Je reçois, par un système de courriel qui permet à un confrère de s’adresser à l’ensemble des médecins romands, le message suivant :

 

« Il fut un temps où notre fonction principale était, je crois, de protéger nos patients.

 

Lorsqu'ils tombaient malades nous rédigions parfois des certificats médicaux pour attester qu'ils ne pouvaient se rendre à leur travail ou effectuer une certaine  tâche.

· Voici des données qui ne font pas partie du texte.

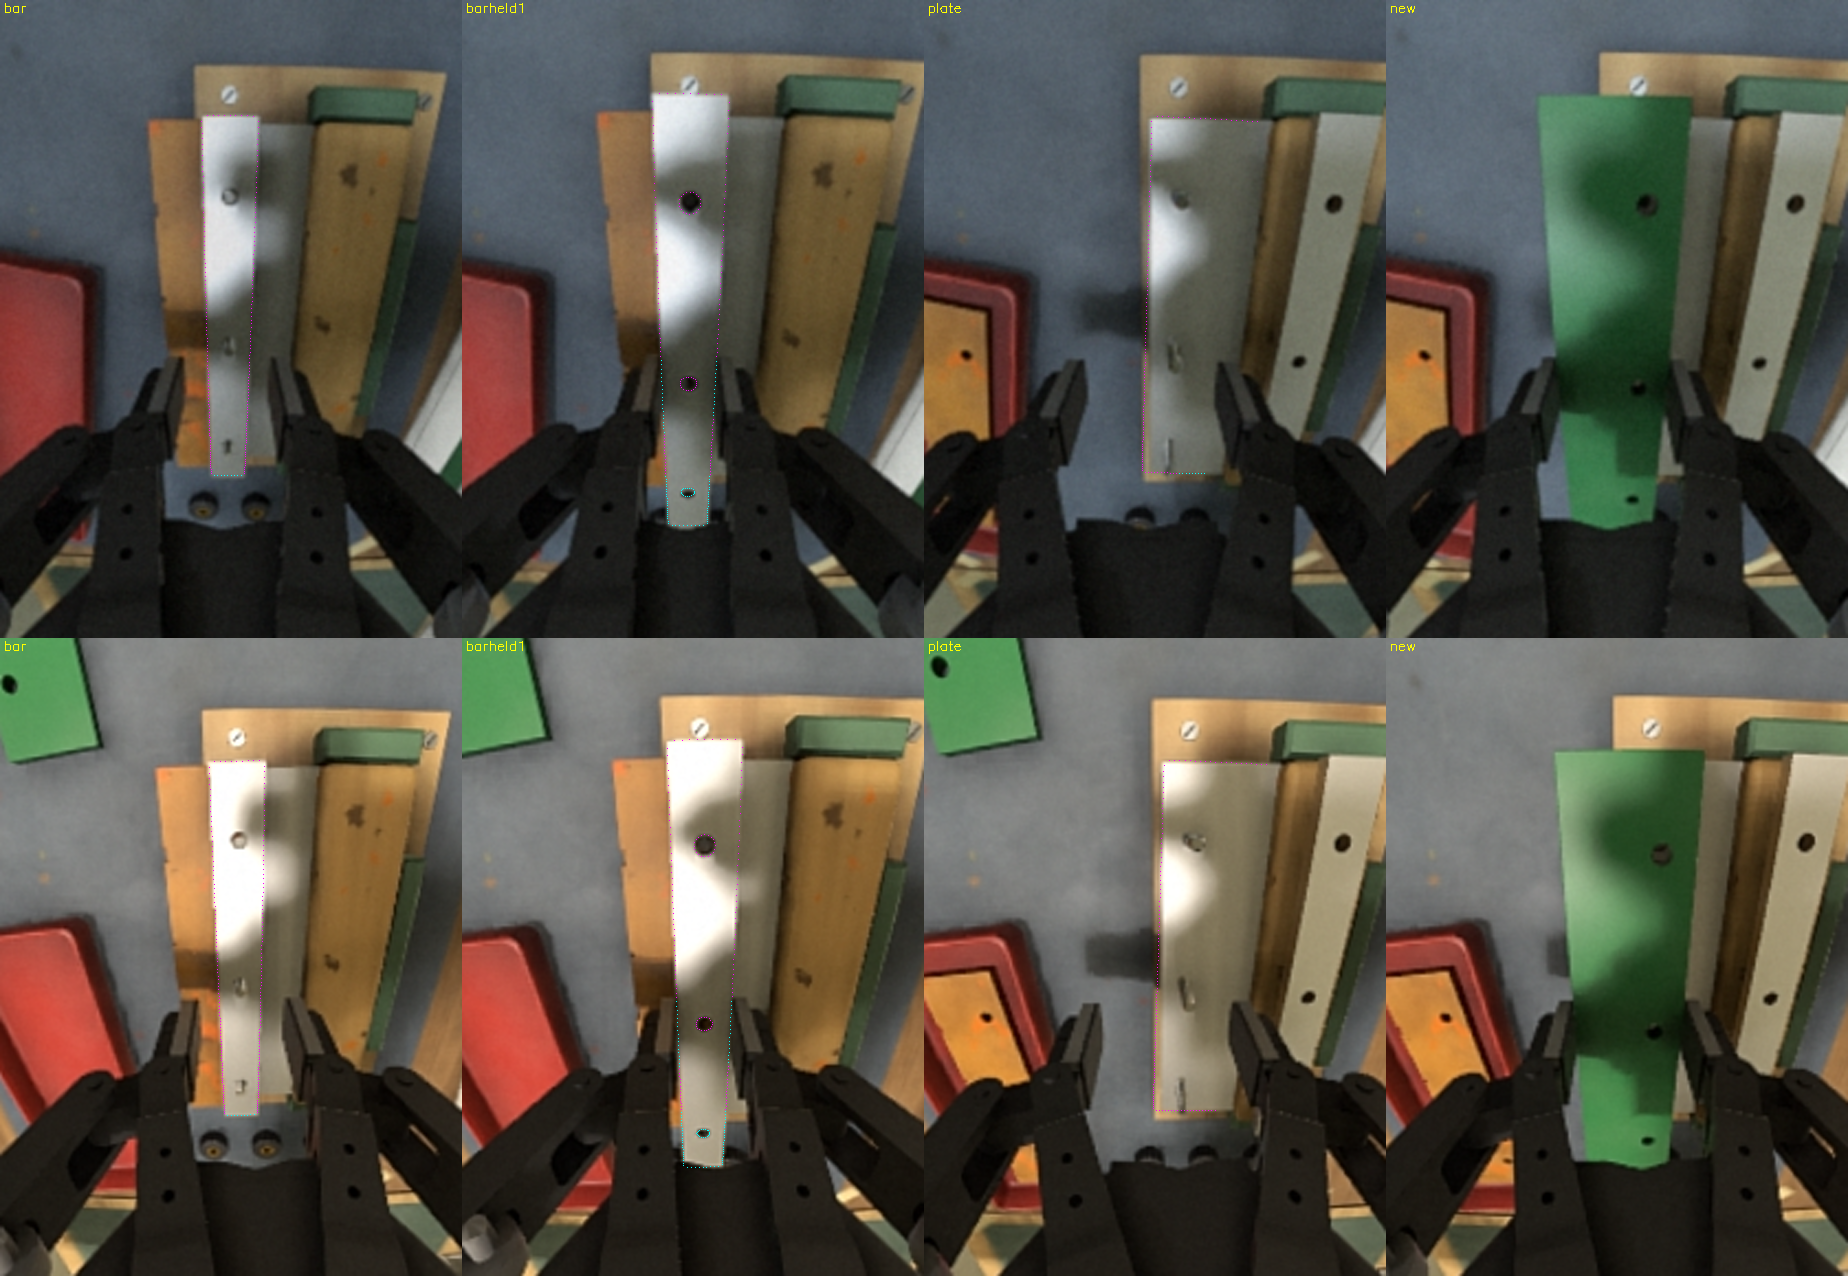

Par un glissement pervers, la société d'aujourd'hui nous demande notre expertise pour attester...de la bonne santé de l'homme.

 

Nous voilà donc en train de rédiger pour le fitness, le club de golf, l'agence de voyage, l'école privée, les nouveaux employeurs de tous genres, des certificats médicaux de bonne santé physique et psychique. 

 

C'est grave, non seulement parce que ce n'est pas dans nos fonctions de base d'attester de la bonne santé, mais surtout parce que l'on nous oblige (et nous ne résistons pas) à intervenir au coeur de la vie du citoyen pour attester de sa normalité. Nous voilà au service de  l'eugénisme ».

 

 

Pertinente inquiétude. Ce n’est pas d’aujourd’hui que l’on craint une médicalisation généralisée de la vie de la collectivité et de ses membres. Bien sûr, il ne peut guère être question dans la société d’aujourd’hui de faire sans attestations médicales dans un certain nombre de circonstances. Y compris parce que dans plusieurs domaines existent des dispositifs d’assurance basés sur la mutualité, et que c’est alors une responsabilité importante de faire en sorte que les moyens soient alloués aux bénéficiaires de manière appropriée et équitable.

 

 

Il reste que le corps médical a raison quand il montre sa réticence, voire son opposition, à devoir (alors même qu’il n’est pas toujours adéquatement placé pour le faire) porter des jugements sur toutes sortes d’éléments de la vie de nos semblables, et apporter ainsi des justifications et légitimations les concernant vis-à-vis d’instances multiples et diverses.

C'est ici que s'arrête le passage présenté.